Thanasis Bourantas (Θανάσης Μπουραντάς) (born 1945) is a local Greek politician. He was heavily involved in trade unions from the 1970s to the mid-1990s, including as leader of the Labour Centre of Euboea. He was elected as the first Prefect of Euboea in 1995 followed by his election as mayor of Kymi-Aliveri in 2014 and 2019. He was honoured for his work in April 2024 with a special event and award presented by the Regional Governor, Fanis Spanos.

== Personal life ==

=== Early years and trade union activity ===
Bourantas was born in 1945 in the village of Zarakes in Karystia, Greece. He was the son of George and Vasiliki.

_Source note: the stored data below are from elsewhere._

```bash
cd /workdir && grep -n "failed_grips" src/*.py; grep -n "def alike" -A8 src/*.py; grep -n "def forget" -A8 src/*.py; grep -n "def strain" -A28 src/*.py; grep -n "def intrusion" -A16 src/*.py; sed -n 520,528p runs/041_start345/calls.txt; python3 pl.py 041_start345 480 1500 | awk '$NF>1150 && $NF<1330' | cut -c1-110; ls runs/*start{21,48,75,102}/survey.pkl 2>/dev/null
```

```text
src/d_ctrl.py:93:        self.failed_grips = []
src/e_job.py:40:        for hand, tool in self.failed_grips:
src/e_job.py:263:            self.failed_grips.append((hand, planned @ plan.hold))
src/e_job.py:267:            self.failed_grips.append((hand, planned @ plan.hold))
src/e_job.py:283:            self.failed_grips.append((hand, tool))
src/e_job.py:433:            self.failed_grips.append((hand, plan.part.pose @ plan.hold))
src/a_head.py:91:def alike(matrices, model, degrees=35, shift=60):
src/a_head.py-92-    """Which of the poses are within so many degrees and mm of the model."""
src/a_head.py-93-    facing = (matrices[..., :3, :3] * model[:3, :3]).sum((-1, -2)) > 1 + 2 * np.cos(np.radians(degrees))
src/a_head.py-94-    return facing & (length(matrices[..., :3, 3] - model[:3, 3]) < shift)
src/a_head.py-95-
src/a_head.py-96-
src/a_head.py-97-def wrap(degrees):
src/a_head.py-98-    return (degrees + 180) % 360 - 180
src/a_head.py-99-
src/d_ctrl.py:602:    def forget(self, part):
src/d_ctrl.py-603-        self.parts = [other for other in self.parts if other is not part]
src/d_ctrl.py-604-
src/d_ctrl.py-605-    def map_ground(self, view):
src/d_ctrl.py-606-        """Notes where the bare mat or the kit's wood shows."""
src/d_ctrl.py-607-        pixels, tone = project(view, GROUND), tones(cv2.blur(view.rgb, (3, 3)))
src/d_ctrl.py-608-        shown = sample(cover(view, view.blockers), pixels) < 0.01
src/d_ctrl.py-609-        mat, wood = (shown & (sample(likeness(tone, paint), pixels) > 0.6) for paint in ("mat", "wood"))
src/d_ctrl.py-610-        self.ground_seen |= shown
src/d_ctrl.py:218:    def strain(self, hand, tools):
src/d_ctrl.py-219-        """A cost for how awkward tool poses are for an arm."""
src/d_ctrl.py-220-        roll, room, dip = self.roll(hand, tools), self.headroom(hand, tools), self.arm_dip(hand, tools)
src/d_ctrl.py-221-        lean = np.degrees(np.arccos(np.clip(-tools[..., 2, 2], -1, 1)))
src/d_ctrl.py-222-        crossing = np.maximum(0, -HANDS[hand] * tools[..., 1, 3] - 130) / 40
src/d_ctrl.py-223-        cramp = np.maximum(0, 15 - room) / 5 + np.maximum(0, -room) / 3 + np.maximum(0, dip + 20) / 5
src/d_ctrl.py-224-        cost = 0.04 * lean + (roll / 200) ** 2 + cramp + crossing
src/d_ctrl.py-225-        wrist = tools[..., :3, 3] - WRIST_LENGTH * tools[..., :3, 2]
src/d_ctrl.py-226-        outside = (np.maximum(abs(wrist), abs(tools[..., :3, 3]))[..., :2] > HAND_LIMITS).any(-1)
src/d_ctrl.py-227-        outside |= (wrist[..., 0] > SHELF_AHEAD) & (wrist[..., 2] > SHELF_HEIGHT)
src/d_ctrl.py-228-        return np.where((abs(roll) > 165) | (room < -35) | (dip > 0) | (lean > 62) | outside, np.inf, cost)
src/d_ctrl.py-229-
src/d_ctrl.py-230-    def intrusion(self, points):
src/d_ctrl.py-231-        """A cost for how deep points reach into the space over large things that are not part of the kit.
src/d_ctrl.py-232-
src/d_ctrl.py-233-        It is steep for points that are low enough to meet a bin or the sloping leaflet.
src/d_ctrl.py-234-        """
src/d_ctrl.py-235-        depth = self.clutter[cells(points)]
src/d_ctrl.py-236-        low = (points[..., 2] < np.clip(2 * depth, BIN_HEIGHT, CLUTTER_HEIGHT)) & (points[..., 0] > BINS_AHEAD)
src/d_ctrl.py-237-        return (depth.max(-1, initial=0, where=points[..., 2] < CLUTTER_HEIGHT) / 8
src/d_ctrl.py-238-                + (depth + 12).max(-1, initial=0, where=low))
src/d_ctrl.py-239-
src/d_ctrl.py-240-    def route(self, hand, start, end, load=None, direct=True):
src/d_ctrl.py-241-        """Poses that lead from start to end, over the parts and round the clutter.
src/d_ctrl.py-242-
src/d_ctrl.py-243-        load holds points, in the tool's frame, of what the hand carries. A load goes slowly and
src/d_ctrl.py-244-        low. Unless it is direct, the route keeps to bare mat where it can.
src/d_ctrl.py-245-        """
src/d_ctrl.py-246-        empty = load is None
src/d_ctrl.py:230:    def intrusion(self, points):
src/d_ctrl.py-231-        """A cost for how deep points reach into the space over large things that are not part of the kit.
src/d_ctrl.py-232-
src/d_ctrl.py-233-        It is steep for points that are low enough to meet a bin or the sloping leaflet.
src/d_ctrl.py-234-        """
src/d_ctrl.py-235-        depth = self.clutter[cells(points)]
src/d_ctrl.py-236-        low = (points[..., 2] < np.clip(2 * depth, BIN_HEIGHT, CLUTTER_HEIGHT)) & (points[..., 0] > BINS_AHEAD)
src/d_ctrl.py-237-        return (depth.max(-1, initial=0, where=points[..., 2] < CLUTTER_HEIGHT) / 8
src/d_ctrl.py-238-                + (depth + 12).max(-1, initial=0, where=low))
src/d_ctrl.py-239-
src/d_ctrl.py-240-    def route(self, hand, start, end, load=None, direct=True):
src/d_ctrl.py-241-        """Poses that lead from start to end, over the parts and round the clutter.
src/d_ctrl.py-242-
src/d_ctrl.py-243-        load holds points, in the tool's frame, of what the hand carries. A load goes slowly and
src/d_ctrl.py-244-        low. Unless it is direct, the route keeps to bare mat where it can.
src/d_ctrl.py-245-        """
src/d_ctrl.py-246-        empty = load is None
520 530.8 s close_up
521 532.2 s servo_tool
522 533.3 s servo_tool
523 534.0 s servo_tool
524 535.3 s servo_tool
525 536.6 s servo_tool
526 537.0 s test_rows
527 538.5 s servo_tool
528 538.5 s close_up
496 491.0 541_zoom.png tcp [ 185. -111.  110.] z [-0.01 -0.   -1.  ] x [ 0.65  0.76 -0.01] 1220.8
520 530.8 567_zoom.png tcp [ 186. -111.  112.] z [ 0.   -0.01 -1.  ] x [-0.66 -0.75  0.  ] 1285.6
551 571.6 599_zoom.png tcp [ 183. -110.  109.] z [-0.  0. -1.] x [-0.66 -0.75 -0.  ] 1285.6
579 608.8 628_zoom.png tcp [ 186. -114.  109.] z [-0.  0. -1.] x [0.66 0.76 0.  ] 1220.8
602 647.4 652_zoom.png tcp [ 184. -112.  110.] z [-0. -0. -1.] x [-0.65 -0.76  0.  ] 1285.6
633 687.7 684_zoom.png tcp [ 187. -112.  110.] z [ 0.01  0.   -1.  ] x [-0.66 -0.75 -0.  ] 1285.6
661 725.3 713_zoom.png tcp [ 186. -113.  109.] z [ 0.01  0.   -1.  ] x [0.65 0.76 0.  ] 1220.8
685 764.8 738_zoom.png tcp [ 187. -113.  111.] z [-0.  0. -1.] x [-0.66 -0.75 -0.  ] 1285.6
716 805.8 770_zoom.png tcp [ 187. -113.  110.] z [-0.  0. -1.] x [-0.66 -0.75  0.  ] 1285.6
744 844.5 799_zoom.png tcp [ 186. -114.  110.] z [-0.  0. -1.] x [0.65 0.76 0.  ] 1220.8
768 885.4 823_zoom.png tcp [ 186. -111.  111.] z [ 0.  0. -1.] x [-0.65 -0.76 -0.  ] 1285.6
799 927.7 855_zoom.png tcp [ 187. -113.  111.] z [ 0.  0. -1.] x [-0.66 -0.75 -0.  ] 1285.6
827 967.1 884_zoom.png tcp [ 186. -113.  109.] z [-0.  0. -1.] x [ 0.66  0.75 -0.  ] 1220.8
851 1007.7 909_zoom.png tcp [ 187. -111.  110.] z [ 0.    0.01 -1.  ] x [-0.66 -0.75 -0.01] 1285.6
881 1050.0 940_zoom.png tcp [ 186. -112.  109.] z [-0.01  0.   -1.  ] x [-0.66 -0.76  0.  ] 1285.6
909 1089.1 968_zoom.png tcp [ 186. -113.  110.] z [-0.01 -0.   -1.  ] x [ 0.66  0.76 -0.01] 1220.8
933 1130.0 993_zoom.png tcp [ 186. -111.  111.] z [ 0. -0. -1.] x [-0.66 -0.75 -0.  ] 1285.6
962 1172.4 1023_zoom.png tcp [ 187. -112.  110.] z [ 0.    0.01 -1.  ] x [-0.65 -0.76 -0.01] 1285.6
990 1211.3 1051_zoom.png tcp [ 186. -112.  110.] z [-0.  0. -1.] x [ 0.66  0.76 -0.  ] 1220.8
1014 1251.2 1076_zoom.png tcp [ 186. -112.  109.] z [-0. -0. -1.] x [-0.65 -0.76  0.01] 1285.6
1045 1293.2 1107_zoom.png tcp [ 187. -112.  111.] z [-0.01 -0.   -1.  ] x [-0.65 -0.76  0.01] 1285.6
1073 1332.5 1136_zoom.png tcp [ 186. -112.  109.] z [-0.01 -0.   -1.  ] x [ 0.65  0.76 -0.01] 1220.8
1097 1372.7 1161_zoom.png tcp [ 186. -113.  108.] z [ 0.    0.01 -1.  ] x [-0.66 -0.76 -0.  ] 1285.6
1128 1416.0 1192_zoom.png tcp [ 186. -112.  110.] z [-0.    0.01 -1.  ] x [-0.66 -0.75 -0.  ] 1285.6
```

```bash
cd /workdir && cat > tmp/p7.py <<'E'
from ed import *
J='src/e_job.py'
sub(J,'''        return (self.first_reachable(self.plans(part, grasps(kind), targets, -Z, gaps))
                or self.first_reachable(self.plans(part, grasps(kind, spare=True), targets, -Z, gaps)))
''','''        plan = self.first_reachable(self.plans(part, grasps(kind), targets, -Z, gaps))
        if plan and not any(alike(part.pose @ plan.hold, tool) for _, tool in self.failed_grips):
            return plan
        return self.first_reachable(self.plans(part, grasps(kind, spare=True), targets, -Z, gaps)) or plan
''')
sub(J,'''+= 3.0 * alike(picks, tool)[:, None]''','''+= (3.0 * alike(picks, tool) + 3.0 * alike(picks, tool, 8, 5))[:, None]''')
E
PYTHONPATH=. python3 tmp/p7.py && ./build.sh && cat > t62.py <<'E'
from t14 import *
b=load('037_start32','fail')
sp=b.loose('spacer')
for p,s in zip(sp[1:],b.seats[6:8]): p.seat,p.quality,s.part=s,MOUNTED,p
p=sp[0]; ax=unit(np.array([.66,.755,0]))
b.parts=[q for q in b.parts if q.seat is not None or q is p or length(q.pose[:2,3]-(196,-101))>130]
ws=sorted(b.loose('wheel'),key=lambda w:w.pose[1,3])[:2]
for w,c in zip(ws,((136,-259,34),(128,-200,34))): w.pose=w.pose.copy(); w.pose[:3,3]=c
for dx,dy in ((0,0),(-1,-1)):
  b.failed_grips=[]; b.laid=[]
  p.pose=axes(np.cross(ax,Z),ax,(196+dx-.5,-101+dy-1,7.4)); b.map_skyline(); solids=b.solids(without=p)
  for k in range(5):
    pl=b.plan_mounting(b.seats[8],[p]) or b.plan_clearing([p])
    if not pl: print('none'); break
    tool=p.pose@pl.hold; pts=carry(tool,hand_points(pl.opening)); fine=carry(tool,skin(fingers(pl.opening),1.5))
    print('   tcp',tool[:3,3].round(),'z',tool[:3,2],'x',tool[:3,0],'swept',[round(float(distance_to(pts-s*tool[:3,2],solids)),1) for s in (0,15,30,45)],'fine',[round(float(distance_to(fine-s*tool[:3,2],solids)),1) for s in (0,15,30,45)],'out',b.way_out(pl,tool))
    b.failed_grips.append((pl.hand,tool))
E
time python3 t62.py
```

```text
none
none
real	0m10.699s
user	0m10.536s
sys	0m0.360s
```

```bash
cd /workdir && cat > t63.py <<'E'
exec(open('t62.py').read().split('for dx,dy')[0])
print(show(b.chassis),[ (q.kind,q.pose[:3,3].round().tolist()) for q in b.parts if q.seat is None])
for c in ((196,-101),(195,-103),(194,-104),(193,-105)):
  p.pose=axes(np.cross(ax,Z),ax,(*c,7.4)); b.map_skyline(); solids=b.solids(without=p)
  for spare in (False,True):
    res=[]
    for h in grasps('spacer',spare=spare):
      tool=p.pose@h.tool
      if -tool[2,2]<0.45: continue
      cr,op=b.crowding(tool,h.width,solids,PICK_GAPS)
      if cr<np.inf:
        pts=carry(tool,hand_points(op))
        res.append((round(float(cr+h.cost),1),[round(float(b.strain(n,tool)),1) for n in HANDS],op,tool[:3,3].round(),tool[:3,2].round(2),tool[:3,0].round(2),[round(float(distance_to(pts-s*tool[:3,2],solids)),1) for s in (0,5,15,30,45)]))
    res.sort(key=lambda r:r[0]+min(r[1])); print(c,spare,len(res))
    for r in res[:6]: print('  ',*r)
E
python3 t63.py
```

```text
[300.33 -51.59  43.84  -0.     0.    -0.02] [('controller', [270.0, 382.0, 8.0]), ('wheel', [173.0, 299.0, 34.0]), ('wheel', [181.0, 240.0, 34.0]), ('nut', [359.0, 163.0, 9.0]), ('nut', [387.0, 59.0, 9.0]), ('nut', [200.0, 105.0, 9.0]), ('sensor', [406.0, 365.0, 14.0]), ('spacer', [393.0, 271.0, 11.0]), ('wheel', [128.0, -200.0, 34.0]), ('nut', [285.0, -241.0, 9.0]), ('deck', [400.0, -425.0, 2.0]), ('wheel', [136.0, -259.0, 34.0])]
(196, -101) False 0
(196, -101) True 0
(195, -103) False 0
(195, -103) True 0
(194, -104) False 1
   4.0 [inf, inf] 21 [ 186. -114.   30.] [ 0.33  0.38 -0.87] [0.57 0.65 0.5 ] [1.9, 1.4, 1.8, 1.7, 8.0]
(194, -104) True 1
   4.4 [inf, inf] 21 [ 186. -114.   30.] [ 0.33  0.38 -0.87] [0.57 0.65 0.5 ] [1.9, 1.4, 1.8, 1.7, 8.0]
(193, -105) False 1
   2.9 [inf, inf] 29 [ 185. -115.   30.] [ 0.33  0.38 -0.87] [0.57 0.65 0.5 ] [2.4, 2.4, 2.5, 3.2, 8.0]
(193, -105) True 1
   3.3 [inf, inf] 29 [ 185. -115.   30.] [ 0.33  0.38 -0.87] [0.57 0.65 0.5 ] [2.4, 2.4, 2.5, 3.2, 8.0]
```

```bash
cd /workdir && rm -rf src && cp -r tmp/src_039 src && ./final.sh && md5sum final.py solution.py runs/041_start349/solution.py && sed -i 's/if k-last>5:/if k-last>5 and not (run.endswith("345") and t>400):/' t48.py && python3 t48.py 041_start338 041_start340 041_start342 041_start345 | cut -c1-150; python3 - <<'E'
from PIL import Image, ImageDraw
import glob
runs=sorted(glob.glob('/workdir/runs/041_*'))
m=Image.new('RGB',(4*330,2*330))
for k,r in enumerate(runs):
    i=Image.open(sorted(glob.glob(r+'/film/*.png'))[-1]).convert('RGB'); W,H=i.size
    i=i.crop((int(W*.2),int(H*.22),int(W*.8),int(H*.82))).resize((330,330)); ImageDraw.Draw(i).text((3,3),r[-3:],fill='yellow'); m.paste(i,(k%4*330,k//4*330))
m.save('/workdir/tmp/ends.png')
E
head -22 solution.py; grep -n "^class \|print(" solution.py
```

He worked at the Public Power Corporation and began his involvement in trade unions, joining PASOK in its early days of foundation. He was a member of local PASOK Prefecture Committee until 1989.

== Political career ==

=== Deputy ===
His parliamentary career began in the 1990 Greek legislative elections when he was nominated as a PASOK candidate in Parliament. In the following elections in 1993, he was elected as a deputy for the constituency of Euboea.

=== Prefect ===
He was elected as the first prefect of Euboea in the 1994 elections with 52.8% of the vote. He won re-election in all subsequent elections until 2010 when the office was abolished.

=== Deputy Governor ===
In September 2010 Bourantas announced his campaign for Deputy Governor of Euboea on the same ticket as the PASOK candidate for Regional Governor of Central Greece, Klearchos Pergantas. He was successfully elected and served until 2014.

=== Mayor ===
Following his role as Deputy Governor, he successfully ran for election in 2014 as Mayor of Kymi-Aliveri with 51.8% of the vote. He won re-election in 2019 with 50.91% of the vote.